歴史の小箱
(第344号)100年前の中郷小―中郷村行政資料から― (平成29年1月1日号)
郷土資料館で所蔵している中郷村役場文書から、明治期の中郷小学校に関する資料を紹介します。
中郷地域は、昔から教育熱心なところで、江戸時代には中島の旭家塾、八反畑(はったばた)の後素義塾(ごそぎじゅく)、平田の榊家塾があり、多くの子弟を育成していました。明治六年(一八七三)には中郷学校が
八反畑に設立され、塾から新しい教育制度へ移行します。
明治十年(一八七七)七月に申請された「公立小学設立伺(うかがい)」には、梅名に「第三十二番小学
冨南(ふなん)学校」の名称で三人の教員、生徒数八十人、授業料一カ月一円六十銭、学校費用年間三七八
円の計画で学校設立を伺うというものです。費用の内訳は、一七九円が旧草高(くさだか)金(米の収穫
総高)から、一七九円は戸数割り、一九円は授業料などです。
その後の経緯はわかっていませんが、実際の学校名を「公立小学成徳舎(せいとくしゃ)」とし、現在の中郷小学校の土地に建設されています。
▲公立小学設立伺
明治一五年(一八八二)二月の「君沢郡第二番組合連合会決議書」を見ると、「公立小学成徳舎維持費」として八八二円七四銭が予算計上されています。内訳は、六百円が教師給料(七人の教員・講師)、六十円が学務委員給料、三六円が小使(こづかい)の給料、六十円が炭・薪・石油などとなっており、別予算として「成徳舎松本分校」の維持費八三円や学校修理費が計上されています。

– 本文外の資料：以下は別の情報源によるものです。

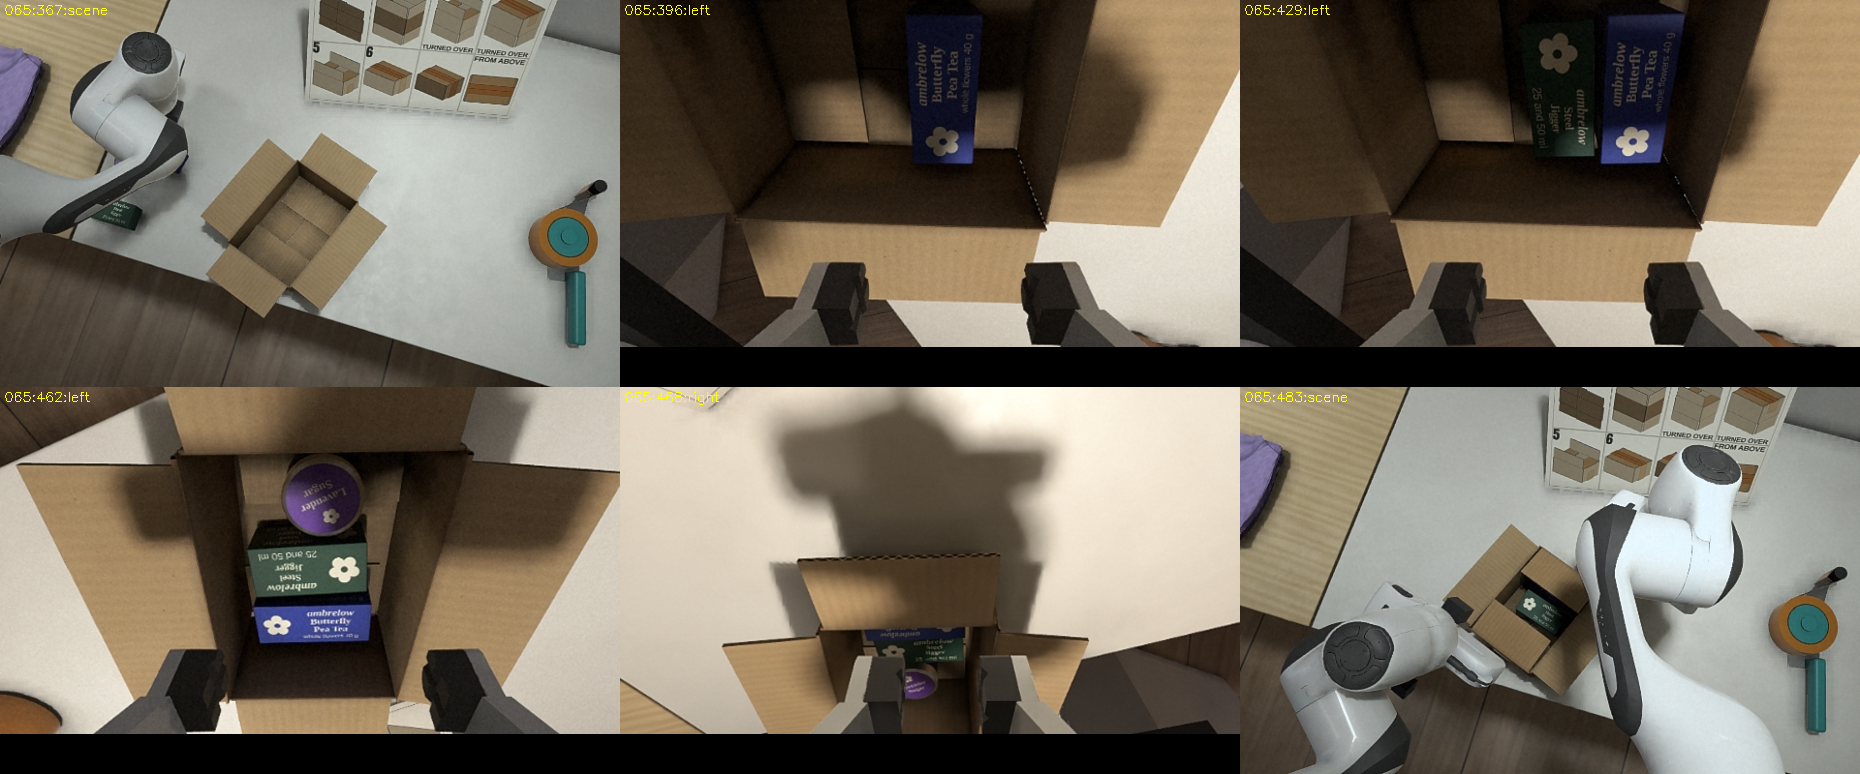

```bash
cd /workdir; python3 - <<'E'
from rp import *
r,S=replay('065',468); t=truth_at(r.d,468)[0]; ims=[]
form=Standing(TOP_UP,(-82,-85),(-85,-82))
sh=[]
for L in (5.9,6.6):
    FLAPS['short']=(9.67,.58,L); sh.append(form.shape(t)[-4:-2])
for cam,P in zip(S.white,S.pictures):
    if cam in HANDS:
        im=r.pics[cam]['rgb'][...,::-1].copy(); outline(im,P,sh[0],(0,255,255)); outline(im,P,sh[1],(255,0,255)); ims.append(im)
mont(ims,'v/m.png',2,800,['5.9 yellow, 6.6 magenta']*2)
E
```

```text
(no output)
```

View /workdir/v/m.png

また、学区の諸費収入として一〇七二円が計上されています。当時としては大金です。どのように賄われたのでしょうか。まず戸数割一六八円は四八六戸で各三六銭、地価割りで八六二円、生徒の月謝収入四十円八六銭(月謝・初級一銭~中等一級五銭)などが主な収入で、住民の負担は大きなものでした。
明治二十年(一八八七)八月まで成徳学校(舎)でしたが、その後、梅名尋常小学校、明治二二年(一八八九)十二月に中郷尋常小学校と改称されています。明治二三年(一八九〇)に校舎が焼失したため、民家を移
築して校舎としていましたが、明治二六年(一八九三)十一月に新校舎が落成しています。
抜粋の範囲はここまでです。